Changes in marker expression on monocytes following intravenous administration of dexamethasone (8 mg) in healthy volunteers.
Flowcytometric analysis of cryopreserved PBMCs to assess surface marker expression of innate immune cells before a single injection of 8 mg dexamethasone and 2 h, 4 h, and 24 h after administration. Data are expressed as mean ± SEM; n = 9; RM one-way ANOVA with Dunnett's correction; * denotes p<0.05; ** denotes p<0.01; **** denotes p<0.0001
PBMCs: peripheral blood mononuclear cells, class. monocytes: classical monocytes, intermed. monocytes: intermediate monocytes, nonclass. monocytes: nonclassical monocytes, MFI: mean fluorescence intensity.

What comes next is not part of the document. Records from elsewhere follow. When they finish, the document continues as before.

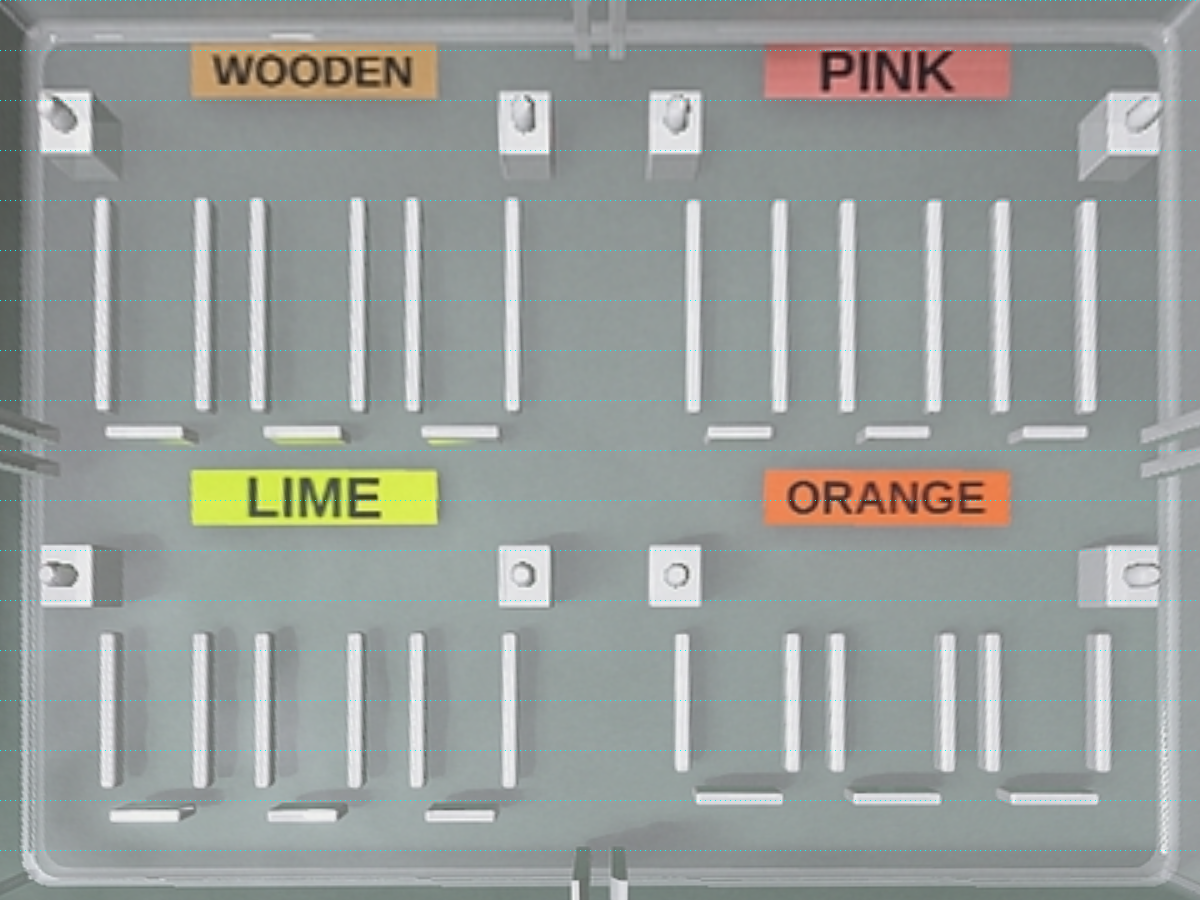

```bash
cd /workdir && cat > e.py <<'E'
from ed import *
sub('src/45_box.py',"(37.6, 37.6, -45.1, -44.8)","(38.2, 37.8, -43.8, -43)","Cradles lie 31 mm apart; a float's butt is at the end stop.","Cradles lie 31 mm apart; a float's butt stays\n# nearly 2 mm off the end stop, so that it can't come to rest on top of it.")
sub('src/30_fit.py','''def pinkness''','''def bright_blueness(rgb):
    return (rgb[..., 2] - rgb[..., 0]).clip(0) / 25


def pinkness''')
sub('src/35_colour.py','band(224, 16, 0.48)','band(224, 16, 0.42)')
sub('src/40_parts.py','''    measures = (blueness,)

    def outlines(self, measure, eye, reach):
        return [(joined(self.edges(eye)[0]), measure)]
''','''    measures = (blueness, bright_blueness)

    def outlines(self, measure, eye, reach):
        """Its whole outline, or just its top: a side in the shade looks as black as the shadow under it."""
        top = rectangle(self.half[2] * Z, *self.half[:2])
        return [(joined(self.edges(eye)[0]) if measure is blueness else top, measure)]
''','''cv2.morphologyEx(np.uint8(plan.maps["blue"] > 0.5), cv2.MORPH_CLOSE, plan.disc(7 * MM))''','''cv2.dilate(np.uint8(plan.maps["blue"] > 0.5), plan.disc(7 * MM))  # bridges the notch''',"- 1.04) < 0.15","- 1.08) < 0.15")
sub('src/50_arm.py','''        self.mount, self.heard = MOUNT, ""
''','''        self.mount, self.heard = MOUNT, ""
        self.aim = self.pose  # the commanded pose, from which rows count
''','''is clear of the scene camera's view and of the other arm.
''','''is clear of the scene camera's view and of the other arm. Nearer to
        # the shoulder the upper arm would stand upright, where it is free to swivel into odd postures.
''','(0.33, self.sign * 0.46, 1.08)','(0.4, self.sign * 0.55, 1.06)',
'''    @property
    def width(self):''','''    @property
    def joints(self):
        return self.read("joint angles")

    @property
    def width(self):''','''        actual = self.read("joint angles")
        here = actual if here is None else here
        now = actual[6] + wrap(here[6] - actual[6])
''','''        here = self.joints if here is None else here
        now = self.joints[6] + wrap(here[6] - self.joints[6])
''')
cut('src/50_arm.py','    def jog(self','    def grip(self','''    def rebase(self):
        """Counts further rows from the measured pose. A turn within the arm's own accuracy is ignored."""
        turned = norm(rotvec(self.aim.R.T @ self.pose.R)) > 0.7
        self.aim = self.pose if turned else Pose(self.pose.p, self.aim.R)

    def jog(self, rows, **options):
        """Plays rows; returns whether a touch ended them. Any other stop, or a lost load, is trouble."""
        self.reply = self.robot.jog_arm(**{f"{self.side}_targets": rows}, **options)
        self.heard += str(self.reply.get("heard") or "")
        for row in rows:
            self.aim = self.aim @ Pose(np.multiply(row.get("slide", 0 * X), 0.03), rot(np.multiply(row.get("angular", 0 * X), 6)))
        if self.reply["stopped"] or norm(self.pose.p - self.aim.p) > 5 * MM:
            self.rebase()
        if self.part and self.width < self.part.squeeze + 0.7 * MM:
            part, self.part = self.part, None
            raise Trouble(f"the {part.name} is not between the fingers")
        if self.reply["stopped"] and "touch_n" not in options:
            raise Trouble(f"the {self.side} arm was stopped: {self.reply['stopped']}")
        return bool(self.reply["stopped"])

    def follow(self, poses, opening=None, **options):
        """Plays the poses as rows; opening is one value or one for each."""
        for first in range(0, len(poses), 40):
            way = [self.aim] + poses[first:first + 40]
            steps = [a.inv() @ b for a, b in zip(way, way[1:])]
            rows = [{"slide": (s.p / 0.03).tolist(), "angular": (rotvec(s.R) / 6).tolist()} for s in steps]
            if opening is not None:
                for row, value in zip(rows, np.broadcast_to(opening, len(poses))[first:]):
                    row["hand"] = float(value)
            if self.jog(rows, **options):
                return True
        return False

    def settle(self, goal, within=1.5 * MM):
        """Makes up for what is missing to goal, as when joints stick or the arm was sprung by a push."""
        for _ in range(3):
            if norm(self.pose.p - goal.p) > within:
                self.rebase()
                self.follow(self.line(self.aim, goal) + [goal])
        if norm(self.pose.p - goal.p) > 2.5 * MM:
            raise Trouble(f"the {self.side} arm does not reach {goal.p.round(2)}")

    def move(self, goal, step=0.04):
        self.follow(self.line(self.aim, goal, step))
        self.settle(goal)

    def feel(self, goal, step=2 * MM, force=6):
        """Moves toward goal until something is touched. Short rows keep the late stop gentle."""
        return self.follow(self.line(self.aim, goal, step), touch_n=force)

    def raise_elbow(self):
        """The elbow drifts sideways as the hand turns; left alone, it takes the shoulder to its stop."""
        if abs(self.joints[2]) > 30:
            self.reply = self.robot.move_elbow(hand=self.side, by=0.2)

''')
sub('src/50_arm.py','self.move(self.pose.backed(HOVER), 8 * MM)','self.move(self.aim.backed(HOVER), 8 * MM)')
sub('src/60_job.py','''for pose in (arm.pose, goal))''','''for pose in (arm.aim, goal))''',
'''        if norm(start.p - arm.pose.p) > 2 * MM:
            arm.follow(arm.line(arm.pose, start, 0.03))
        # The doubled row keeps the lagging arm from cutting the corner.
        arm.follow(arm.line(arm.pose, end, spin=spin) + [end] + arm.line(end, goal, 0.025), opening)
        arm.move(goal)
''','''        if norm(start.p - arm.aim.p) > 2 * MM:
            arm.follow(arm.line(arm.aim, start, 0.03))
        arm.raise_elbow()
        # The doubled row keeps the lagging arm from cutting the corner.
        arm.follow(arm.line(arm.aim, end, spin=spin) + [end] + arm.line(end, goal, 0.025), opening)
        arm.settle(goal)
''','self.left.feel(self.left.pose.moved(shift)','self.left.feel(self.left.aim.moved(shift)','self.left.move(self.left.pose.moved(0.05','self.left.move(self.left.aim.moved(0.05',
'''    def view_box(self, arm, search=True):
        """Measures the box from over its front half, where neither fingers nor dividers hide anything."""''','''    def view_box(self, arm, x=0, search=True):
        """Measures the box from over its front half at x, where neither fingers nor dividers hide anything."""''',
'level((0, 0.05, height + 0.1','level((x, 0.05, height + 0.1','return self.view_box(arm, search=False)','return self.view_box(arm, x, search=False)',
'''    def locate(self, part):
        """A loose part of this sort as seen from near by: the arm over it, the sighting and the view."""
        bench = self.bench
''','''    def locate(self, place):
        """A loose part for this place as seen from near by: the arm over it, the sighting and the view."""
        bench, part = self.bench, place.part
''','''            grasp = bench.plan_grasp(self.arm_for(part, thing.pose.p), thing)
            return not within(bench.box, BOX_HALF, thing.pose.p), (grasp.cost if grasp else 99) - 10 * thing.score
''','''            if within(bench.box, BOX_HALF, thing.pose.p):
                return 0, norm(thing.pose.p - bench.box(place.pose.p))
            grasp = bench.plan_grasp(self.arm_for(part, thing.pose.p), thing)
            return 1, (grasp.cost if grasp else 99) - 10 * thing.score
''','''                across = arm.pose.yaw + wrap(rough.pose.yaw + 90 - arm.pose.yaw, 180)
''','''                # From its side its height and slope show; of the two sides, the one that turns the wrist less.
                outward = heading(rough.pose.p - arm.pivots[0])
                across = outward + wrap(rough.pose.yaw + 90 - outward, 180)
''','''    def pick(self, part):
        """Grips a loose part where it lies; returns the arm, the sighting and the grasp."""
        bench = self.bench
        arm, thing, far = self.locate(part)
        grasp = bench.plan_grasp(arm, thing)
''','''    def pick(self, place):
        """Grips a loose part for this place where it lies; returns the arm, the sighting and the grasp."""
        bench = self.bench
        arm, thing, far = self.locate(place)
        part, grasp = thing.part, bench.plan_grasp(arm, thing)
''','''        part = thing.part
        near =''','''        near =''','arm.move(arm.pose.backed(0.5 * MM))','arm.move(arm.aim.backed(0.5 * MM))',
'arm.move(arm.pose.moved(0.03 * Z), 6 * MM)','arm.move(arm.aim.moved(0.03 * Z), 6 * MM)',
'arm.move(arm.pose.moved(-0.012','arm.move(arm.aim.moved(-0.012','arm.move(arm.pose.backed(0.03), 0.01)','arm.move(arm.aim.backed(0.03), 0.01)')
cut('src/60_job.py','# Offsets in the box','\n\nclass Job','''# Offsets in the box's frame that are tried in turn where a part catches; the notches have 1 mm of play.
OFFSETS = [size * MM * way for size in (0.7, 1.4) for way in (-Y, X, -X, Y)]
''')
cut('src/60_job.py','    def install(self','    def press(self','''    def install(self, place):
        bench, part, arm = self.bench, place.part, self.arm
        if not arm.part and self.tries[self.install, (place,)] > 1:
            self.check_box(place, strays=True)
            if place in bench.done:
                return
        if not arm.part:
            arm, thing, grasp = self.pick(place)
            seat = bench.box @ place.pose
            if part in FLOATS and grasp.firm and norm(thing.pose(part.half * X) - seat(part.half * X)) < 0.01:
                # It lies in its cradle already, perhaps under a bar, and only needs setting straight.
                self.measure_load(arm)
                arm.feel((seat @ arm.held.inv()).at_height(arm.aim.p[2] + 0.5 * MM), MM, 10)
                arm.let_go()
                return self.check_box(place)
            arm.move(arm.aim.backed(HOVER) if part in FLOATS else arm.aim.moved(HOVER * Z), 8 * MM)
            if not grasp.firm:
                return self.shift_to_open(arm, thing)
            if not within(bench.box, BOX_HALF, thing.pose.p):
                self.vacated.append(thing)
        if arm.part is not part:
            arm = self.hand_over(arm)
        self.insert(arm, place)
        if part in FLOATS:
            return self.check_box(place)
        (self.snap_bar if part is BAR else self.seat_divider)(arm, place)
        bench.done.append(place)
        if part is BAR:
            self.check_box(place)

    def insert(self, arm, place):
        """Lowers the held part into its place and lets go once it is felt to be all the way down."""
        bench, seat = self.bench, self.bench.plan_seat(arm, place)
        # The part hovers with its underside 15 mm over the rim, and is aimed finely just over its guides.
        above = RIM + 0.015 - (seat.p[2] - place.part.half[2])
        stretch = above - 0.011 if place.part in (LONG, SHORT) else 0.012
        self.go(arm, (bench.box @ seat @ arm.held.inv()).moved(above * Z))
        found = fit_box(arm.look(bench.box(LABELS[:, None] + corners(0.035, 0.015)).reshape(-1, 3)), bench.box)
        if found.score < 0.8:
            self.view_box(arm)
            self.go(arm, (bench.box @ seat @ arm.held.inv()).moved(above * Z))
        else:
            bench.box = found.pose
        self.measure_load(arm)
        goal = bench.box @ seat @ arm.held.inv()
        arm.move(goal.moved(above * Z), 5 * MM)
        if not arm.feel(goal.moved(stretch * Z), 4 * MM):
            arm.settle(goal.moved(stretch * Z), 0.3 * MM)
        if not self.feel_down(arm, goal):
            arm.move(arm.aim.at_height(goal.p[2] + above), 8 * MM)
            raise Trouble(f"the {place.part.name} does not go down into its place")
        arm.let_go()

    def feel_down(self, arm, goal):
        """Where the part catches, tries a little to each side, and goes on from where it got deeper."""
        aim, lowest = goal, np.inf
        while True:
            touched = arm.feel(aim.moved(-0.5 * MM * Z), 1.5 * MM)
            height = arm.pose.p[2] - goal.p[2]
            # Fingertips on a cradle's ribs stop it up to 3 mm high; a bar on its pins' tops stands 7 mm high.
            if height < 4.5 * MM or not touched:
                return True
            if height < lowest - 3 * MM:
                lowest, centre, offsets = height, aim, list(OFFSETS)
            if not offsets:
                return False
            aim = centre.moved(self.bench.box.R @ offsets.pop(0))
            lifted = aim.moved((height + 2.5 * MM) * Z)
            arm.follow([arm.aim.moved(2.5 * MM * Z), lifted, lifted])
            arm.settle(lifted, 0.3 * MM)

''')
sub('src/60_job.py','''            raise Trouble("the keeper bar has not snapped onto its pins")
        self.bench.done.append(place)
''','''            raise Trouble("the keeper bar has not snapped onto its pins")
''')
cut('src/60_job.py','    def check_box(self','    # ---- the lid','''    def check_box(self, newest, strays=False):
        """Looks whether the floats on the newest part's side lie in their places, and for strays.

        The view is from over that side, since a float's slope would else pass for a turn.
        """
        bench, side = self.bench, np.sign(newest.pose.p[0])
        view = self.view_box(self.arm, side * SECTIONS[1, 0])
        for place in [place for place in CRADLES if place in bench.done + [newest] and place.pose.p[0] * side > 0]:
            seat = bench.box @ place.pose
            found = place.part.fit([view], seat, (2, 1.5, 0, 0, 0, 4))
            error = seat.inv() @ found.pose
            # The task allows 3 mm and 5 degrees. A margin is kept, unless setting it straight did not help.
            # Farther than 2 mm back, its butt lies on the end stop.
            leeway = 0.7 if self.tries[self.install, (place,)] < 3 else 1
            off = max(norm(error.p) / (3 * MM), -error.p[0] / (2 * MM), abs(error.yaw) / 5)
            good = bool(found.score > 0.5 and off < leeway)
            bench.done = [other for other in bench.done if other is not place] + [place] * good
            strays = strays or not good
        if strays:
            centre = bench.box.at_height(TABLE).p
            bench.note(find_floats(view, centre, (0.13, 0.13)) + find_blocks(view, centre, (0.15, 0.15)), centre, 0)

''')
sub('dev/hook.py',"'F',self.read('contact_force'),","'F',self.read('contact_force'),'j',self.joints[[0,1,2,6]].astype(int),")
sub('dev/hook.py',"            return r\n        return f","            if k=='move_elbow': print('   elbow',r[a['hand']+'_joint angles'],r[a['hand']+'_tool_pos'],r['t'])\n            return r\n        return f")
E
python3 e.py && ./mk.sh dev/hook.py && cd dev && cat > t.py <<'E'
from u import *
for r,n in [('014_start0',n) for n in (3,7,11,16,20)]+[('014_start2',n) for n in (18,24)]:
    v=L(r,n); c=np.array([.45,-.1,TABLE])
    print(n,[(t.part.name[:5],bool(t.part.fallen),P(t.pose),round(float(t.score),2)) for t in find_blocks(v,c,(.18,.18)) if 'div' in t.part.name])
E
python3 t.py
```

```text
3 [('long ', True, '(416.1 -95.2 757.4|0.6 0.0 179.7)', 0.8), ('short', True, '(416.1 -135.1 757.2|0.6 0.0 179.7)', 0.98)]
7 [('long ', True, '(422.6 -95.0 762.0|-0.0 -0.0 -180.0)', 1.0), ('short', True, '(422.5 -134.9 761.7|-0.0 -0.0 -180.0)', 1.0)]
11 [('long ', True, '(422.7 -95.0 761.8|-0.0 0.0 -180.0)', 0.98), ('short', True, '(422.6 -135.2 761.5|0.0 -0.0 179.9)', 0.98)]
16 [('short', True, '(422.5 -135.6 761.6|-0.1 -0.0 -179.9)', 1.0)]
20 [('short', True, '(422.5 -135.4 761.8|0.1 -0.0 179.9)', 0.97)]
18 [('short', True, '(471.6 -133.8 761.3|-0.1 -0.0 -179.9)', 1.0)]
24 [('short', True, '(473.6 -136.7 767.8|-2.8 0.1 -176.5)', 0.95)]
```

We also evaluated the expression of the same markers on cDC (Fig. 2). In CD141+ cDC we detected an increase of PD-L1 (A) and CCR4 (B) at 2 h. A reduction of these markers as well as CCR7 (C) was observed at the 24 h time point. TNFR2 expression was not significantly altered by dexamethasone. In CD1c+ cDC dexamethasone administration induced a rapid upregulation of PD-L1 (D), TNFR2 (E), CCR4 (F) and CCR7 (G). This increase was still noticeable at the 24 h time point for TNFR2, while CCR7 was downregulated at 24 h.
Fig. 2.
Changes in marker expression on cDC following intravenous administration of dexamethasone (8 mg) in healthy volunteers.
Flowcytometric analysis of cryopreserved PBMCs to assess surface marker expression of innate immune cells before a single injection of 8 mg dexamethasone and 2 h, 4 h, and 24 h after administration. Data are expressed as mean ± SEM; n = 9; RM one-way ANOVA with Dunnett's correction; * denotes p<0.05; ** denotes p<0.01; *** denotes p<0.001
PBMCs: peripheral blood mononuclear cells, cDCs: conventional dendritic cells, MFI: mean fluorescence intensity.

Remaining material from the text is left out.